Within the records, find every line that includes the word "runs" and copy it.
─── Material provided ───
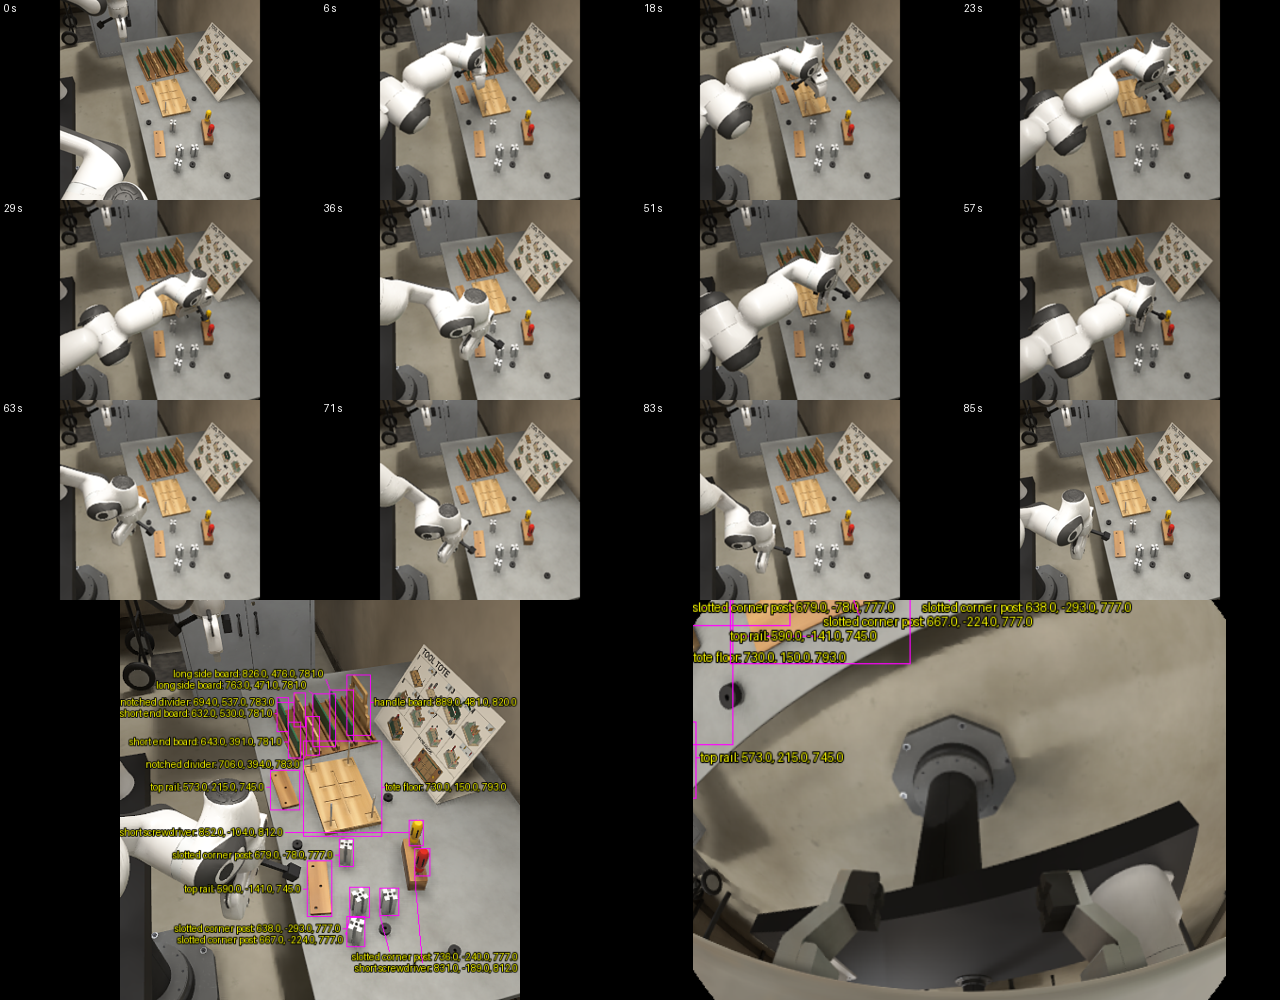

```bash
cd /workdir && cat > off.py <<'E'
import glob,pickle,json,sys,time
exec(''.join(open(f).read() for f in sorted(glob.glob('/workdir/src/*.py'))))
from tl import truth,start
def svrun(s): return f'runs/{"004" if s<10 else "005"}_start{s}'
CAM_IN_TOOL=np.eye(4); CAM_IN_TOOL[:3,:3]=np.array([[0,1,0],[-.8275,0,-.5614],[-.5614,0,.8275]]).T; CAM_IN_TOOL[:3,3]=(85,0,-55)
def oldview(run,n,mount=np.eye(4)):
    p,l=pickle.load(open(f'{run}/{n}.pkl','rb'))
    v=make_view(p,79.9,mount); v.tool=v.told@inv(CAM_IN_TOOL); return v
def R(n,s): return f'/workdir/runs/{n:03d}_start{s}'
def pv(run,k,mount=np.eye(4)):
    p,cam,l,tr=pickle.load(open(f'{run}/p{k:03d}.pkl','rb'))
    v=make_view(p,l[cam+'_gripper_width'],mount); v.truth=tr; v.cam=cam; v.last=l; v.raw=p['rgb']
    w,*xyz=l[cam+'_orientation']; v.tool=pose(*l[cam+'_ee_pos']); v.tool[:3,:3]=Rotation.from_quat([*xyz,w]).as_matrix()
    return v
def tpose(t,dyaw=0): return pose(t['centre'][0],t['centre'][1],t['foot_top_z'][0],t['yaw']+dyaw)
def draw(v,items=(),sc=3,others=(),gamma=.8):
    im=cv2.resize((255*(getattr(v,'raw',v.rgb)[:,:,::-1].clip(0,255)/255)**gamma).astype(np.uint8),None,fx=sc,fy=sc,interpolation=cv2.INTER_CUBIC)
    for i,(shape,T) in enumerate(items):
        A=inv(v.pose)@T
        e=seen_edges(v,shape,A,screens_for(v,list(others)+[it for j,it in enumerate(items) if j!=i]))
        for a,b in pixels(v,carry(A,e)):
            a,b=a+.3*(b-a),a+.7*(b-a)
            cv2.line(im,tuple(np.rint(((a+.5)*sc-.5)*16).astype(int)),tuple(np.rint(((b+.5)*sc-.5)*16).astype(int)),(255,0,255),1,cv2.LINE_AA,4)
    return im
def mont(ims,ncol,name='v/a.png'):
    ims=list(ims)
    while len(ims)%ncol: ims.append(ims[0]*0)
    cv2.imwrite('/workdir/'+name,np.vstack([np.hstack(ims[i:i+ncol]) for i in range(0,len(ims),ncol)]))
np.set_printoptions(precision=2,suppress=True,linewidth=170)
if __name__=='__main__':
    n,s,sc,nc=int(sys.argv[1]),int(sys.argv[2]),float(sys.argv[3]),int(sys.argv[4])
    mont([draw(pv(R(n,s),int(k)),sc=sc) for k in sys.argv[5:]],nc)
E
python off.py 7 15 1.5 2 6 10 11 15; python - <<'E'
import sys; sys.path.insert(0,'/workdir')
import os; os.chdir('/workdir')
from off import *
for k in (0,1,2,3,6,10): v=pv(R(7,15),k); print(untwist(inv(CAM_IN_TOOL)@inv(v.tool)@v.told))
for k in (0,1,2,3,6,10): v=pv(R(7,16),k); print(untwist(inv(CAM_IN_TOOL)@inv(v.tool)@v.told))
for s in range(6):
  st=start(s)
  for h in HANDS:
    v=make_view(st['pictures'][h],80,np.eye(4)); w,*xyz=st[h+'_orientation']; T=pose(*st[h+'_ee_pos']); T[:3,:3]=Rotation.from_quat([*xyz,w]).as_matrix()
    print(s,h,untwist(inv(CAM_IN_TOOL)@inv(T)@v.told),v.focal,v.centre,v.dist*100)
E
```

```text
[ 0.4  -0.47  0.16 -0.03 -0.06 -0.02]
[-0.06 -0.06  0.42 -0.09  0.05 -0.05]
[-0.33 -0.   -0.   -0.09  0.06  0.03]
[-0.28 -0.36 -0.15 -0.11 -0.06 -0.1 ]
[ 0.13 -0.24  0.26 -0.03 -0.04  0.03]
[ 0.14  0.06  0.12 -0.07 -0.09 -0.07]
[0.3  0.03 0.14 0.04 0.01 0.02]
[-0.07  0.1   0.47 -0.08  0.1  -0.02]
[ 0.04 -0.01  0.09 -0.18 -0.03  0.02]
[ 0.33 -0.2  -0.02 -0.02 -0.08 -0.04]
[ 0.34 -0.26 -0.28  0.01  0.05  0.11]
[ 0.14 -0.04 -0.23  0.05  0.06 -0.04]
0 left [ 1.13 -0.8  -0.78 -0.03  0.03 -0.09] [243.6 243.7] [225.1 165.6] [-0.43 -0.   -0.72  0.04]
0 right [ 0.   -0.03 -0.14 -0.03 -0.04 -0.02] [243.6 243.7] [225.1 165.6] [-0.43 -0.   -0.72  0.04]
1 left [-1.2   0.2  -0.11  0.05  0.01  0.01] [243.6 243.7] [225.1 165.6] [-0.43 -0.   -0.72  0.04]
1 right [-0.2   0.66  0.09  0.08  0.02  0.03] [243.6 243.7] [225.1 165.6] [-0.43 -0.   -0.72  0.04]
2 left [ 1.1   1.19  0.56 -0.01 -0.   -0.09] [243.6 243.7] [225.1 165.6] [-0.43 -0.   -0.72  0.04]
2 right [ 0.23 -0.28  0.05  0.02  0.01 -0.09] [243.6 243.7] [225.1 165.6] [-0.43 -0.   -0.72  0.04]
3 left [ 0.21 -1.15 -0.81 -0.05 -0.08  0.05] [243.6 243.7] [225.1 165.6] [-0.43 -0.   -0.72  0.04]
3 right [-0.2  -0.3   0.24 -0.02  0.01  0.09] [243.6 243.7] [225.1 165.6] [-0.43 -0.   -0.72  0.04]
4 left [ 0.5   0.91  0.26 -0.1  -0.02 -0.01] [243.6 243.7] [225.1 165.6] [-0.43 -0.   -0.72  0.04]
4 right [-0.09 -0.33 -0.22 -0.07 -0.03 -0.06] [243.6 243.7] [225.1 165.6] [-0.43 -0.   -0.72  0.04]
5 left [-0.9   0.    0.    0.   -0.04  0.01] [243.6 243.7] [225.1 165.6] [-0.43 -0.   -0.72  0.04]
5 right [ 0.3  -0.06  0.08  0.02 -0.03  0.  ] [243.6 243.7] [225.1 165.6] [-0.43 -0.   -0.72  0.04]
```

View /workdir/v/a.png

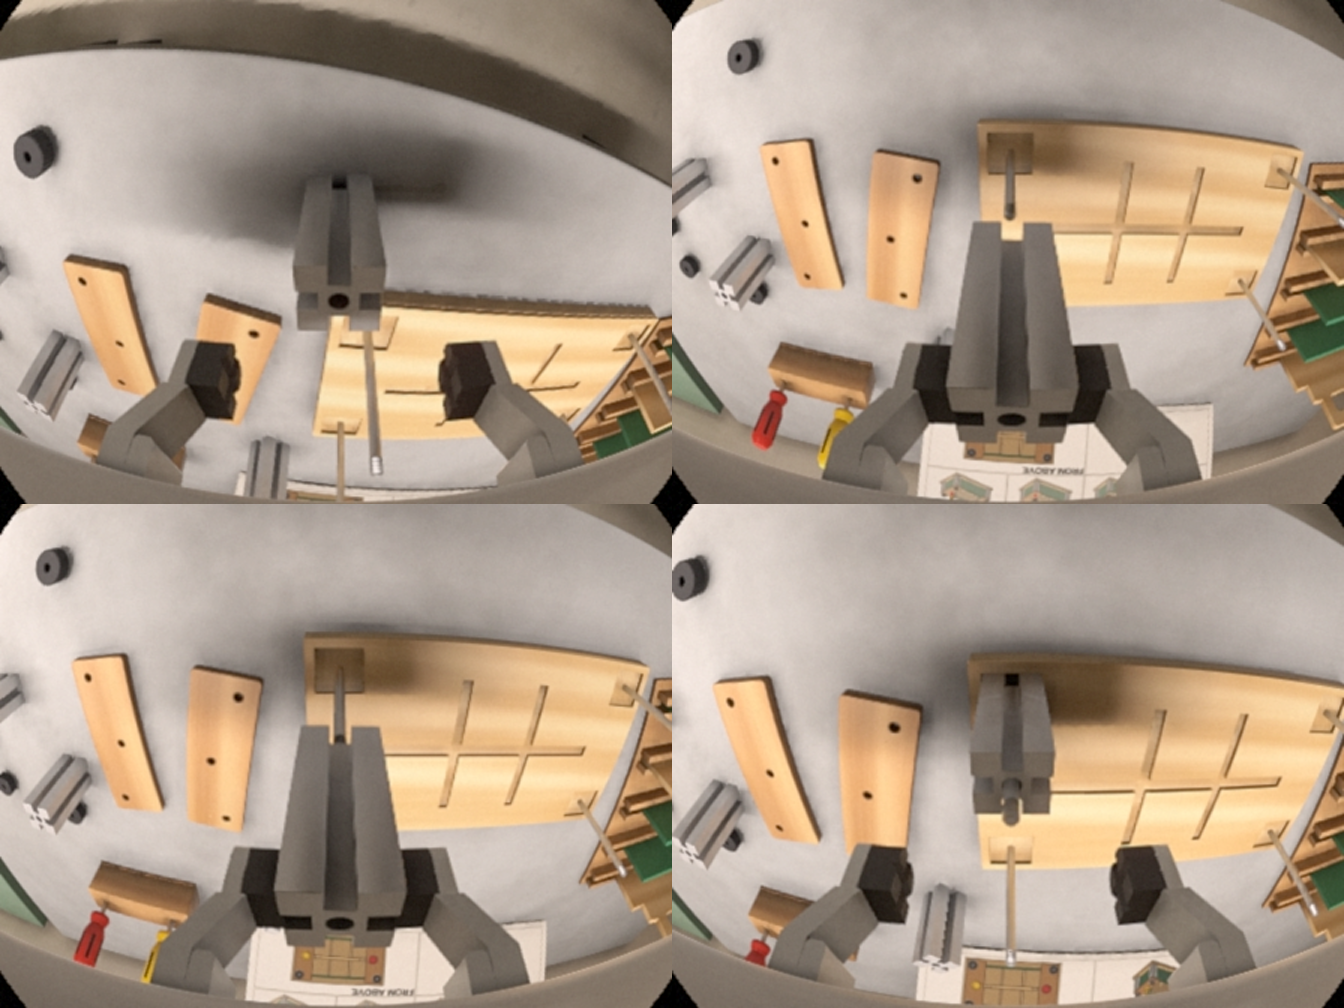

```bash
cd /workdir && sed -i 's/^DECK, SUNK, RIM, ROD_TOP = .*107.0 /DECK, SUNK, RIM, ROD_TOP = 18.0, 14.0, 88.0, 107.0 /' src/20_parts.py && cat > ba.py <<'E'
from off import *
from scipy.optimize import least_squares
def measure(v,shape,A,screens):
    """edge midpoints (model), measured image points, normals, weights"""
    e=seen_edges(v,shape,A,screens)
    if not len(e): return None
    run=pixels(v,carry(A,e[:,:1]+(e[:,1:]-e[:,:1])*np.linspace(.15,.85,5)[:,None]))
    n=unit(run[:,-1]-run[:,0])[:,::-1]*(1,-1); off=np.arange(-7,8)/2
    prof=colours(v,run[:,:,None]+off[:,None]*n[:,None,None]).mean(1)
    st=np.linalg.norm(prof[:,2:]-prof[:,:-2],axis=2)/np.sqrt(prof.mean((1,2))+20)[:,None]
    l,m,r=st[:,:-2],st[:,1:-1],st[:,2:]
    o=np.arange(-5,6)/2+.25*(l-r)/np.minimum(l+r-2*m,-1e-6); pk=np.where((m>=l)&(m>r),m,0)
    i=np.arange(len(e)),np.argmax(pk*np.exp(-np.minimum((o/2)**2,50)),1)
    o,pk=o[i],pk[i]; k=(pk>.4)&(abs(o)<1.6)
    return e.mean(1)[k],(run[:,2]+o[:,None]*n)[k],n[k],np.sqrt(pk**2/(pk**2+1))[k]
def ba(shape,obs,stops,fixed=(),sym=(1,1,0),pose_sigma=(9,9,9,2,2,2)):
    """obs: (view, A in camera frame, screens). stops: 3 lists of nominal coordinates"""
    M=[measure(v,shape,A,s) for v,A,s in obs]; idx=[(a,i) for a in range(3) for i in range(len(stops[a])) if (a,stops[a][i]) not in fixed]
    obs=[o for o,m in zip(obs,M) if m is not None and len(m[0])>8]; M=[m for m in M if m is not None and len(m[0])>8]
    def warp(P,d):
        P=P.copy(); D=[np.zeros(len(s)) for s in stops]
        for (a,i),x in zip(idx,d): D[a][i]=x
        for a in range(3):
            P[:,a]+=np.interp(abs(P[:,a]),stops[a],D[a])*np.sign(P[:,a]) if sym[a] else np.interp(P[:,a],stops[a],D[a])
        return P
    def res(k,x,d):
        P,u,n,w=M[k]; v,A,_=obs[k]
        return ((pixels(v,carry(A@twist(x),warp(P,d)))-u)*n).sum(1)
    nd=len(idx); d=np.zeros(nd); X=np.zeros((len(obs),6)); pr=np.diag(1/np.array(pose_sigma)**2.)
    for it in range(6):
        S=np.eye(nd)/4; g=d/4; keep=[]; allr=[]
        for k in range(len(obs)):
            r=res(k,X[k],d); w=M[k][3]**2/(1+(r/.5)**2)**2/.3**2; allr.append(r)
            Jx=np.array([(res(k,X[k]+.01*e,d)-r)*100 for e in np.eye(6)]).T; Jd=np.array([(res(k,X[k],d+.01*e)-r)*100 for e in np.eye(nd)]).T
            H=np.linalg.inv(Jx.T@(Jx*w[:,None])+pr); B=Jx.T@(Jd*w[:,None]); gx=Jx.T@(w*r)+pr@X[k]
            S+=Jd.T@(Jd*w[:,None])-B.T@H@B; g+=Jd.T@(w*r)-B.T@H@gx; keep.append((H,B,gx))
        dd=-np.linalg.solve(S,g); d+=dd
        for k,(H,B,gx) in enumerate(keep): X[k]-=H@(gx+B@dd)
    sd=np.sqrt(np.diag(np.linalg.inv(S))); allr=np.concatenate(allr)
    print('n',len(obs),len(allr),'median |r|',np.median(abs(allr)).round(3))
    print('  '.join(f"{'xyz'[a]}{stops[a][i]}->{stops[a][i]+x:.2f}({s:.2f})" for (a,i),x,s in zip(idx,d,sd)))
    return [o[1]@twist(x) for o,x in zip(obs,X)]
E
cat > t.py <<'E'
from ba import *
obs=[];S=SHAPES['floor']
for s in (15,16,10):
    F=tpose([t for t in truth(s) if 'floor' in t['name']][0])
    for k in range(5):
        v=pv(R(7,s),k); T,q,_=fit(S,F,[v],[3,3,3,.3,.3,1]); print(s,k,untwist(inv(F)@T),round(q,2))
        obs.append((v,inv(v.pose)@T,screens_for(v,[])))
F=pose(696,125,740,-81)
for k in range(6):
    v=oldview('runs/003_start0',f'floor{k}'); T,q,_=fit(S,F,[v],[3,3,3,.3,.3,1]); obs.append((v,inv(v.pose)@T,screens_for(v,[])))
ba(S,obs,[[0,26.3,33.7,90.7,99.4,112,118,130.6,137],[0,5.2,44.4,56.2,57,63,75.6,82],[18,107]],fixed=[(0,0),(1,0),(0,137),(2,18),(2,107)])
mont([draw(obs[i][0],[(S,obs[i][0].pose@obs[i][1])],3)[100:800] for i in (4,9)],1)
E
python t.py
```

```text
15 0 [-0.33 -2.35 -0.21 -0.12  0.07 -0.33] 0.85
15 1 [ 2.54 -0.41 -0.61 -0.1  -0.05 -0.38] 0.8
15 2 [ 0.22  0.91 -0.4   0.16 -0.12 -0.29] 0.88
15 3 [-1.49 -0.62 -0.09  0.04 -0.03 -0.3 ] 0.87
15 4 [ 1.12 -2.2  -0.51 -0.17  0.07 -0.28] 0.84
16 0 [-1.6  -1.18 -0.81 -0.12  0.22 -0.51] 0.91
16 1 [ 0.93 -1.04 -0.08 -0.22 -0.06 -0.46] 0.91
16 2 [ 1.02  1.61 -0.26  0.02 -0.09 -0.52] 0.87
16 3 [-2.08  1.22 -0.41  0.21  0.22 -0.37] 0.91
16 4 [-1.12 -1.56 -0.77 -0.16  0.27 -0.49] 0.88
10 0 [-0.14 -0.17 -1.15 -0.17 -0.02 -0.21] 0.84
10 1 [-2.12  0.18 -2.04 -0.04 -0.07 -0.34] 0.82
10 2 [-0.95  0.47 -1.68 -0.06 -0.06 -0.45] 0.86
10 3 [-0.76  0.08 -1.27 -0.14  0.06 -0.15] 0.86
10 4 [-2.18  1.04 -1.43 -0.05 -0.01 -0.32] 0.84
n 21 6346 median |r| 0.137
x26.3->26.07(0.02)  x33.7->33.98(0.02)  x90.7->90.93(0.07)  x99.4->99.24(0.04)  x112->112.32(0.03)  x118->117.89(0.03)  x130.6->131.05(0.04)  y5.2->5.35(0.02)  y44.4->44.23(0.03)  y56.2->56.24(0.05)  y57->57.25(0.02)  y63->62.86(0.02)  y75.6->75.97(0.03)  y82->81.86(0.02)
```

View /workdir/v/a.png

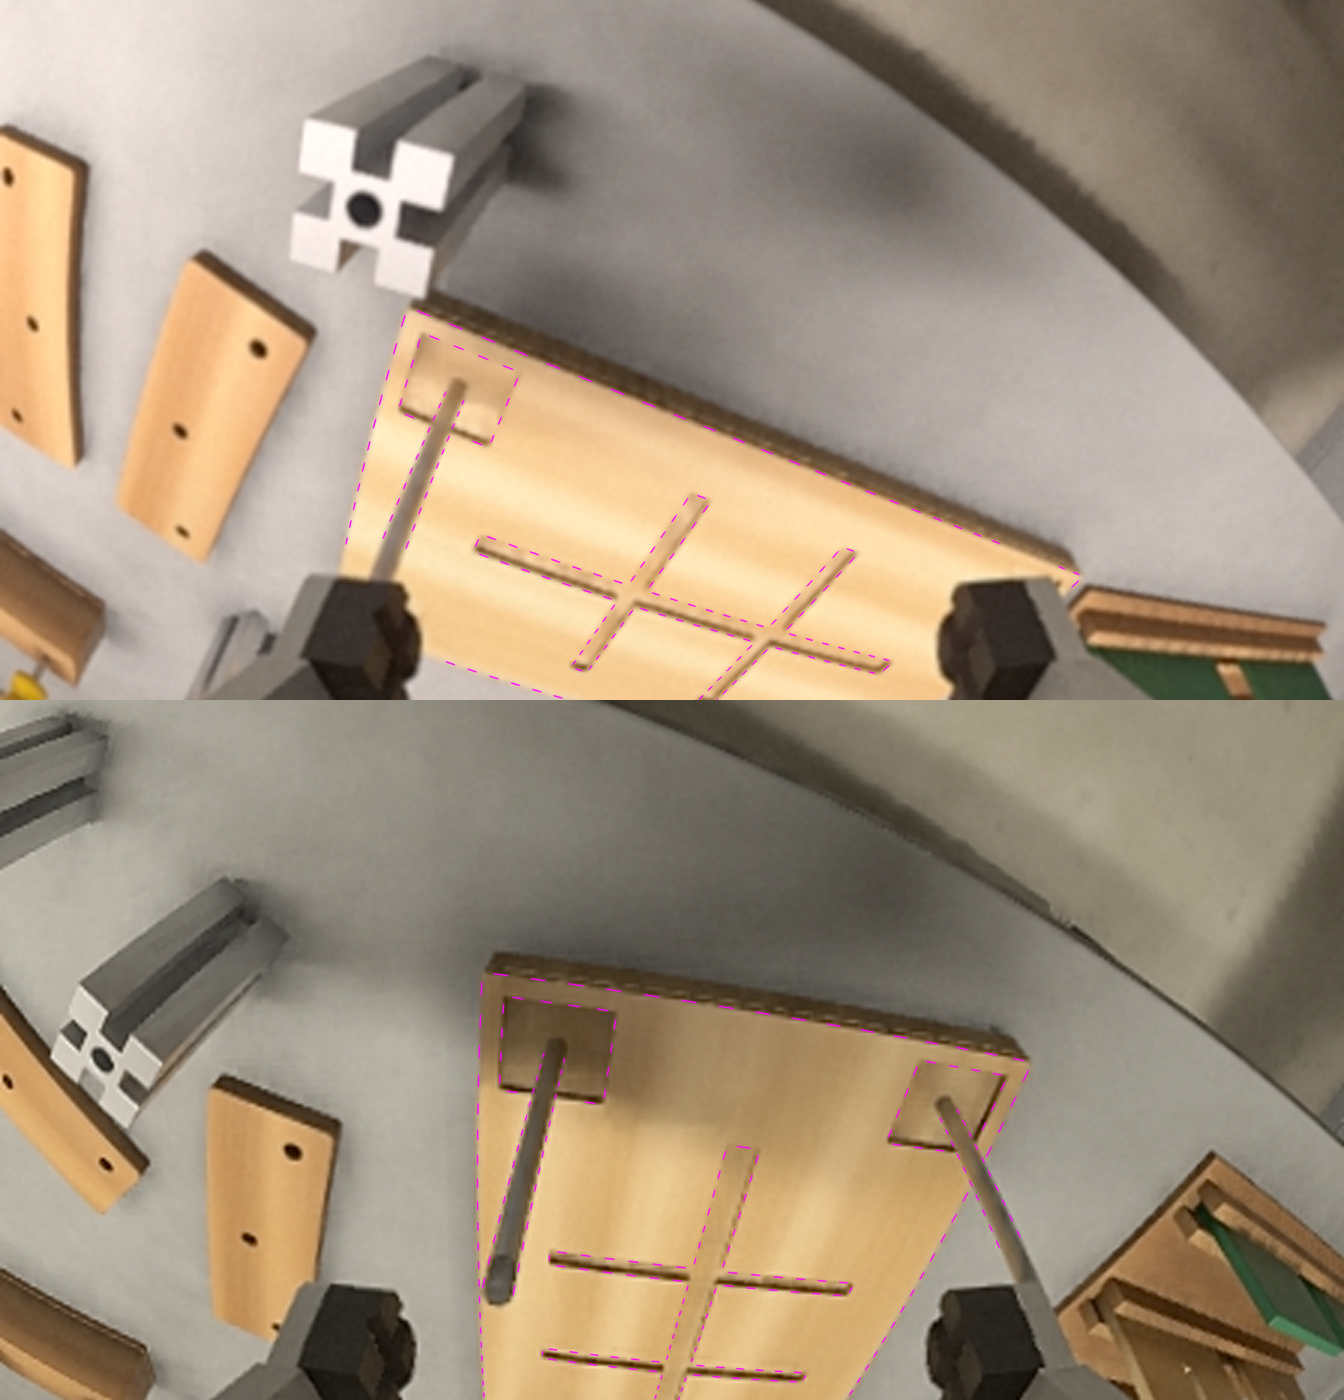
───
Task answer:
def svrun(s): return f'runs/{"004" if s<10 else "005"}_start{s}'
def R(n,s): return f'/workdir/runs/{n:03d}_start{s}'
    v=oldview('runs/003_start0',f'floor{k}'); T,q,_=fit(S,F,[v],[3,3,3,.3,.3,1]); obs.append((v,inv(v.pose)@T,screens_for(v,[])))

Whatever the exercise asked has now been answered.